A Hui Zhang, Deuckjoo Kim y Rafael Córdoba
En diciembre de 1937 dos periódicos japoneses comenzaron a cubrir la noticia de un concurso: los lugartenientes Toshiaki Mukai y Tsuyoshi Noda habían decidido competir amistosamente en una carrera a espada, cuyo vencedor sería aquel que consiguiera matar antes a cien prisioneros chinos. El domingo 5 de diciembre la puntuación fue de ochenta y nueve cabezas para Mukai y setenta y ocho para Noda. El día 13 del mismo mes volvieron a competir. En aquella ocasión Mukai consiguió ciento seis y Noda ciento cinco, aunque no quedó claro cuál de los dos había llegado antes a los cien.
Zhan Wu había leído estos datos muchos años después, y había visto los periódicos originales donde aparecieron, con las fotografías de Noda y Mukai posando con sus uniformes y catanas. Sin embargo, de aquella otra cosa que había visto tan de cerca como el pezón de su madre, no recuerda nada, porque cuando en aquel mes de diciembre la ciudad amurallada de Nanking se convirtió en un campo de concentración, él tenía solo seis meses. Es la misma edad que tiene ahora su bebé, que llora en brazos de su mujer mientras intenta sacar leche de unos pechos que desde hace dos días no han vuelto a llenarse.
Xiuying Shi está inmóvil y seria. De vez en cuando vuelve a poner su pezón en la boca del hijo, que con el llanto ha dejado de succionar. Al contacto con la piel en sus labios el niño calla por un segundo. Pero no sale nada, y vuelve a llorar. Xiuying mira las latas de comida en el suelo, el pan duro, un trozo de pescado seco. Recuerda un día de cuando tenía diez años. Se ve a ella misma machacando con un mortero saltamontes y hormigas para darle la papilla a un polluelo caído de un nido. No quiere abrir el pico, y ella le mete el puré por un lateral que parece una sonrisa amarilla y blanda. La cría murió a la mañana siguiente, porque a los insectos machacados les faltaba otra cosa, algo de la madre pájaro, los jugos gástricos, quizás. Xiuying vuelve a mirar las latas, el pan duro, el trozo de pescado seco y, aunque se le pasa por la cabeza machacarlo todo para dárselo a su hijo, sabe que no merece la pena intentarlo.

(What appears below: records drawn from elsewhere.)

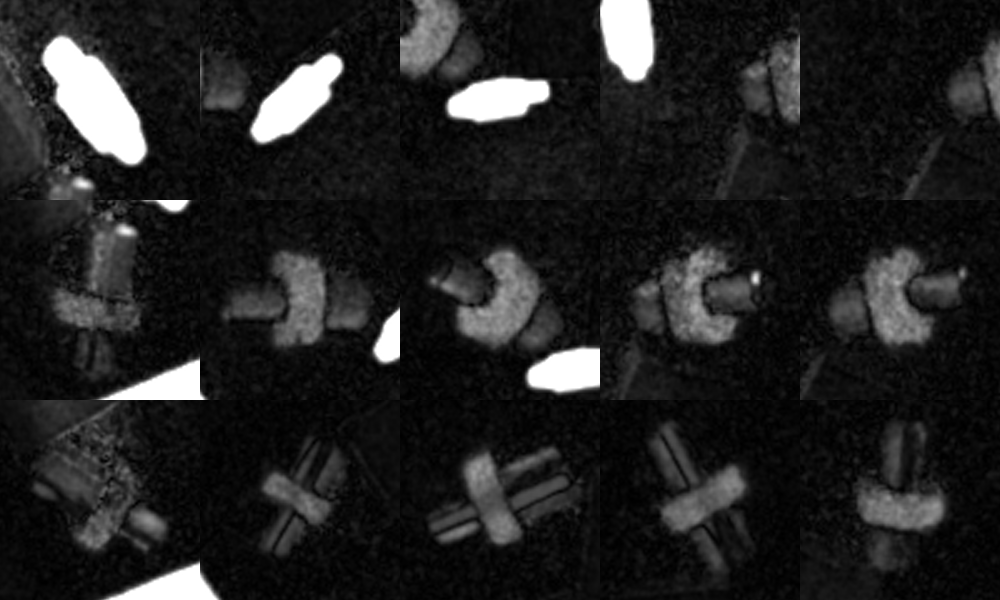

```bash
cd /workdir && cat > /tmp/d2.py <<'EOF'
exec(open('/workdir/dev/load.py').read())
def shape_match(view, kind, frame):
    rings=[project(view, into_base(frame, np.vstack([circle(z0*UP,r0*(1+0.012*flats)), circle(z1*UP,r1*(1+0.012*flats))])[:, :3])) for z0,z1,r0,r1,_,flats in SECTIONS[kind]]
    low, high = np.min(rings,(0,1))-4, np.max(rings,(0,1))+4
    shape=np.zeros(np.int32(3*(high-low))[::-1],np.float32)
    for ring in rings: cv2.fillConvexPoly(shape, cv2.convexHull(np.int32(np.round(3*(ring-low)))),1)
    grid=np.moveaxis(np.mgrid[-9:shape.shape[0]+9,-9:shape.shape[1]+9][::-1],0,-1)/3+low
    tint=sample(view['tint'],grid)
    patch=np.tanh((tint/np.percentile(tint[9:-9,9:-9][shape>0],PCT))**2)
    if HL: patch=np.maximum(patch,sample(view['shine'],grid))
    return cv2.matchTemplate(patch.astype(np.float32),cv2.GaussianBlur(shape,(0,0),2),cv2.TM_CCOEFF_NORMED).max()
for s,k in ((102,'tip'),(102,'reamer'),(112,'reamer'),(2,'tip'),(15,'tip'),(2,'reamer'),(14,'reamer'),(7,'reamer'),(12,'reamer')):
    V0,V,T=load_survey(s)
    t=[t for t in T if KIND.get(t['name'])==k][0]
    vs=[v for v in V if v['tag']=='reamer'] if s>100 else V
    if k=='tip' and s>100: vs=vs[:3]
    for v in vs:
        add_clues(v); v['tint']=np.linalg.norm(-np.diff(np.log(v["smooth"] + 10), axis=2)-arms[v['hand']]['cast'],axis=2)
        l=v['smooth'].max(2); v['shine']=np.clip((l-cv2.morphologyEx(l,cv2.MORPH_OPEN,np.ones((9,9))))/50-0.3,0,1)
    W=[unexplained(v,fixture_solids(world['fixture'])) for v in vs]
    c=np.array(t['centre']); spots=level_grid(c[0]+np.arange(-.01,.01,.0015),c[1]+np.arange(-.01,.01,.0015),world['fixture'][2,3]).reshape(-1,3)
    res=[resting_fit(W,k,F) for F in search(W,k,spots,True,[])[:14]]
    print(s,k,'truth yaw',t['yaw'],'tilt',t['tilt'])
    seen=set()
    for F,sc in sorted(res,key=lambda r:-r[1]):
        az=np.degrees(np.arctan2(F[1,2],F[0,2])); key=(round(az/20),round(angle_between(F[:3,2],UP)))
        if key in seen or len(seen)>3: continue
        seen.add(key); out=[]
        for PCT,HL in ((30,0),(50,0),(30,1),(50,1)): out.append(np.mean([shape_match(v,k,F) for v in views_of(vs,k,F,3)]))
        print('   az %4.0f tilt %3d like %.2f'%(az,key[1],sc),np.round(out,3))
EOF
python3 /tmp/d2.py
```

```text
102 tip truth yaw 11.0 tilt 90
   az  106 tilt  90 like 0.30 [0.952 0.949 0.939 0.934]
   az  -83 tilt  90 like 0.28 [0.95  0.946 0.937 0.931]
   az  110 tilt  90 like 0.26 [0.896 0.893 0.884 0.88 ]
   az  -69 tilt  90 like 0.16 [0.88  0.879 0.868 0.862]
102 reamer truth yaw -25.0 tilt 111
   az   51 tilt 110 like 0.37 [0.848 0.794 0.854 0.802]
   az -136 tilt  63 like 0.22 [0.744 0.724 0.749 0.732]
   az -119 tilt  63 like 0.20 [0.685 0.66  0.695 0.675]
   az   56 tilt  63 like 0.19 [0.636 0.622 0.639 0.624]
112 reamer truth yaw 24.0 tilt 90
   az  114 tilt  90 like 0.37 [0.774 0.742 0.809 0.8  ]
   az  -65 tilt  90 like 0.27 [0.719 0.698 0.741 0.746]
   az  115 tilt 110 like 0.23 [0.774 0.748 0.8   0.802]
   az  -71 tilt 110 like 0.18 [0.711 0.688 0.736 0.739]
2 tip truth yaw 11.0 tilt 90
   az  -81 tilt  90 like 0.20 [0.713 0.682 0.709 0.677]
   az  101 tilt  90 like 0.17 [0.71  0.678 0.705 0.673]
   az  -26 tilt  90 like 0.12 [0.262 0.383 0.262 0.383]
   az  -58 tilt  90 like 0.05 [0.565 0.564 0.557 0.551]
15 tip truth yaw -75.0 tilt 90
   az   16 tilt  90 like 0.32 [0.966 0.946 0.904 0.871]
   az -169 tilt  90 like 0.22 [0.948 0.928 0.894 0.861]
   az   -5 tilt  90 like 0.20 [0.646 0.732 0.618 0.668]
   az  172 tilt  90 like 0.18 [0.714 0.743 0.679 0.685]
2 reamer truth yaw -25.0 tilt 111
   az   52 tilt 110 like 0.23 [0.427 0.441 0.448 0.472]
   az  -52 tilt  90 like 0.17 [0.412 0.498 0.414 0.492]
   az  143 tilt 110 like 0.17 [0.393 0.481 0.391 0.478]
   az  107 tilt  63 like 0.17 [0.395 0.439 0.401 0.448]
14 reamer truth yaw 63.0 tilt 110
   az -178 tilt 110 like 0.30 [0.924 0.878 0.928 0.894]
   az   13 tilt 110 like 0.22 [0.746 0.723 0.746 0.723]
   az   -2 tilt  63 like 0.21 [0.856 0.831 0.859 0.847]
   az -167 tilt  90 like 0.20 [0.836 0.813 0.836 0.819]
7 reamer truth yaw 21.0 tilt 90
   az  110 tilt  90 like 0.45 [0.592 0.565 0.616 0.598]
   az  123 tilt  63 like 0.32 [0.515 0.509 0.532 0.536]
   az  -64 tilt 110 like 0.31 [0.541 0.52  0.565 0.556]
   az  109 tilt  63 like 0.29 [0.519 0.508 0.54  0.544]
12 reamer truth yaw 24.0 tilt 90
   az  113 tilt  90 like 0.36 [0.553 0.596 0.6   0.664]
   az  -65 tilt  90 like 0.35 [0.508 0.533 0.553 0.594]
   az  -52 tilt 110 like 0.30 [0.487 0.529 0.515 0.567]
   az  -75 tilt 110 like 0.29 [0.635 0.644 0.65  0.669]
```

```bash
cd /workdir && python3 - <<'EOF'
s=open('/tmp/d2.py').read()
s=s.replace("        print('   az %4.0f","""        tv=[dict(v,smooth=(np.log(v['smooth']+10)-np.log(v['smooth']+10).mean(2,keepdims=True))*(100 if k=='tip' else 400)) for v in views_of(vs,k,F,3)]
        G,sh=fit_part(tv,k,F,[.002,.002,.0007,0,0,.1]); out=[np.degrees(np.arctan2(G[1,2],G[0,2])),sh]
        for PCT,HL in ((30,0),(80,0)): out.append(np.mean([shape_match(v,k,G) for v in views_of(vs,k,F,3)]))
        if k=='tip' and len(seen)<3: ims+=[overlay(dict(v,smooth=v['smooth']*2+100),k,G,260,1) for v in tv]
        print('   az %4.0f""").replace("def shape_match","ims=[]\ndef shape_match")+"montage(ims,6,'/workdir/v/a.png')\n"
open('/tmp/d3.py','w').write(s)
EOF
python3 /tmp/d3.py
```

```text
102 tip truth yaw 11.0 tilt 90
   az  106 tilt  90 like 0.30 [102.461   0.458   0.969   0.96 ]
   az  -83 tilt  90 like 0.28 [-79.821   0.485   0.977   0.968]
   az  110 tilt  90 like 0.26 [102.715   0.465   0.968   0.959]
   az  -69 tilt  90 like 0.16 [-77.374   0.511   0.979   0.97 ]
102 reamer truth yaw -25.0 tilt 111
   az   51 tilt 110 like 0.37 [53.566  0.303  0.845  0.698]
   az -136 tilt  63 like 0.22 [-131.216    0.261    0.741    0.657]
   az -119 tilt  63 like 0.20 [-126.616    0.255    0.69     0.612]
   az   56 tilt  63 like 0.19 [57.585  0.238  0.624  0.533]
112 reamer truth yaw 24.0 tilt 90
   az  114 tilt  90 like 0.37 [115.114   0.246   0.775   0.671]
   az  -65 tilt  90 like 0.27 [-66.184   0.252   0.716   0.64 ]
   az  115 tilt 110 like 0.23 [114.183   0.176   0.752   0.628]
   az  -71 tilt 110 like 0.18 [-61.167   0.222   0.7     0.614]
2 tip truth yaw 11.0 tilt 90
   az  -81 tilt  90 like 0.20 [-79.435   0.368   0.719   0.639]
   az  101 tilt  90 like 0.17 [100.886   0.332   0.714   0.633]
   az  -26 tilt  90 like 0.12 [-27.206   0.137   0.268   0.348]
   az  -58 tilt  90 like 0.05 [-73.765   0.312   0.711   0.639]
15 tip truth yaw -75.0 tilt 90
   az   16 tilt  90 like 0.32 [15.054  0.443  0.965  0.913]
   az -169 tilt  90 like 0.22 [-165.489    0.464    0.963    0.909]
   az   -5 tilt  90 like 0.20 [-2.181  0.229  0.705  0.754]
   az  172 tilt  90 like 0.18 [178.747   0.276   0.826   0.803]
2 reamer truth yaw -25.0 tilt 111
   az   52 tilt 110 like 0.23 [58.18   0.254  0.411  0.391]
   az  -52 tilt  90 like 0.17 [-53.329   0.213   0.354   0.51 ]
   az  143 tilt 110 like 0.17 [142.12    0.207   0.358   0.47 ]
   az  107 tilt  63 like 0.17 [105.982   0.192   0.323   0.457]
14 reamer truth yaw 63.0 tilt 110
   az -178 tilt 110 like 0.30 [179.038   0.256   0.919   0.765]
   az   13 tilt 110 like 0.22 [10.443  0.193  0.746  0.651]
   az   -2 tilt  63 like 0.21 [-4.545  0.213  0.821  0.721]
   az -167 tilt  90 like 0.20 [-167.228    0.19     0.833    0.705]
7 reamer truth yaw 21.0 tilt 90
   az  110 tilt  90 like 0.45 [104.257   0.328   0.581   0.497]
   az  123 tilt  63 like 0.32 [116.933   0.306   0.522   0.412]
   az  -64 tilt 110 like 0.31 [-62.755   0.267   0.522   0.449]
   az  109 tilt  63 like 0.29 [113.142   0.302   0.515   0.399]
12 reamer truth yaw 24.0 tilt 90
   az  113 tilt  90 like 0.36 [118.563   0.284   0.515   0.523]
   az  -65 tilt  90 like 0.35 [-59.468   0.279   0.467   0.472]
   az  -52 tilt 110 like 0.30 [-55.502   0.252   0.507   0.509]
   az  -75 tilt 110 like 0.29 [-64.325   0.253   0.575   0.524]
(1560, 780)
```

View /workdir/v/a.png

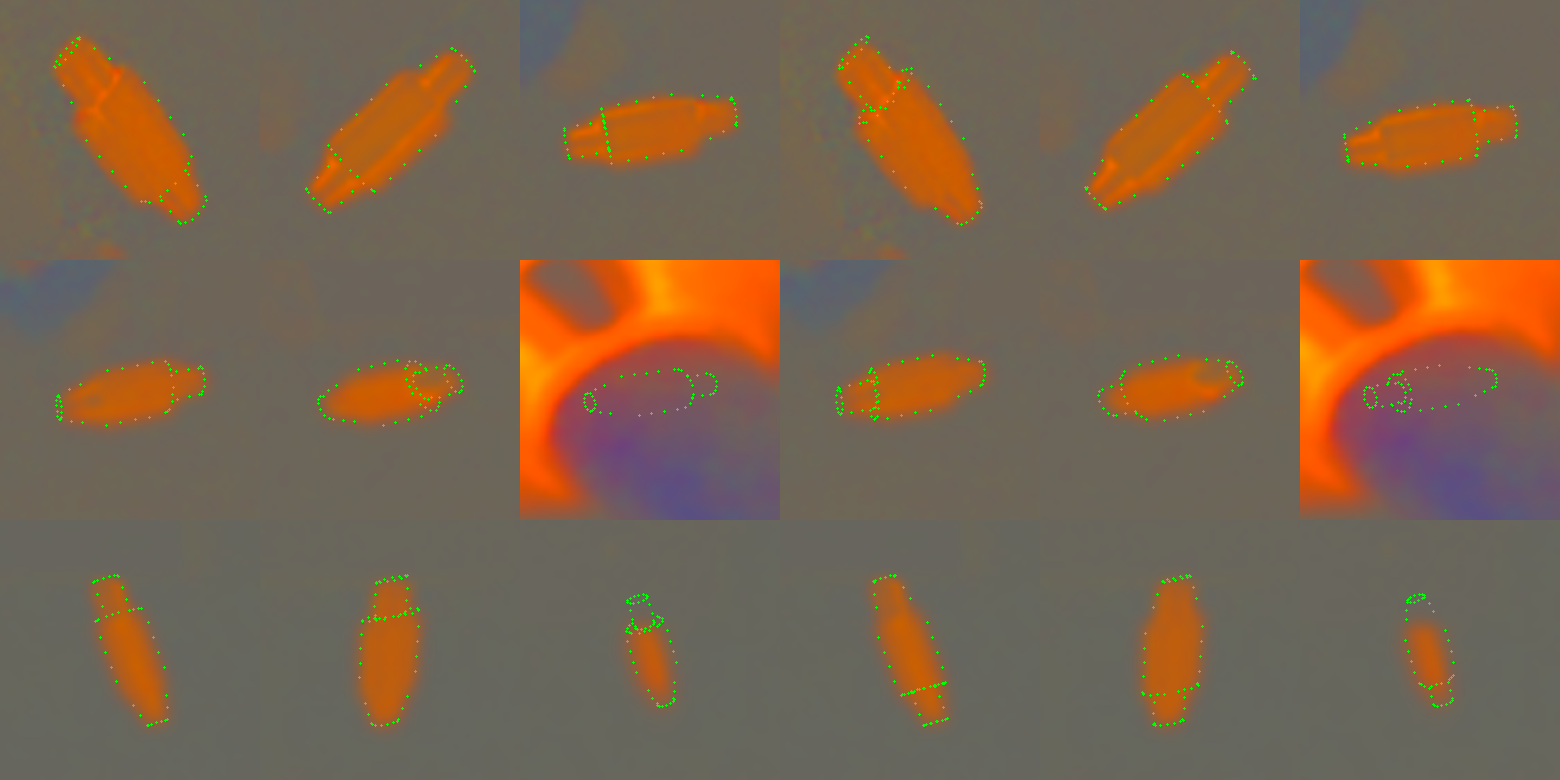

Ya trató de darle pan disuelto en agua y el bebé lo ha vomitado. Aguarda todavía con esperanza a que sus pechos vuelvan a tensarse.
Tampoco Xiuying Shi sabe que treinta años atrás el padre de su bebé intentaba, con la misma desesperación, sacar leche de los pechos vacíos de su madre. Zhan Wu no dejaba de llorar. La madre intentaba calmarlo meciéndole en sus brazos, con caricias, con susurros, pero el niño no callaba y, al cabo de un rato, temerosa de llamar la atención, lo metió bajo sus ropas para amortiguar el llanto. Cuando levantó la mirada vio a un grupo de cuatro soldados acercarse. Ella misma, para demostrar que lo que escondía era inofensivo, volvió a descubrir a su bebé, y lo levantó en sus brazos como una presa de caza para que los soldados pudieran verlo mientras se aproximaban.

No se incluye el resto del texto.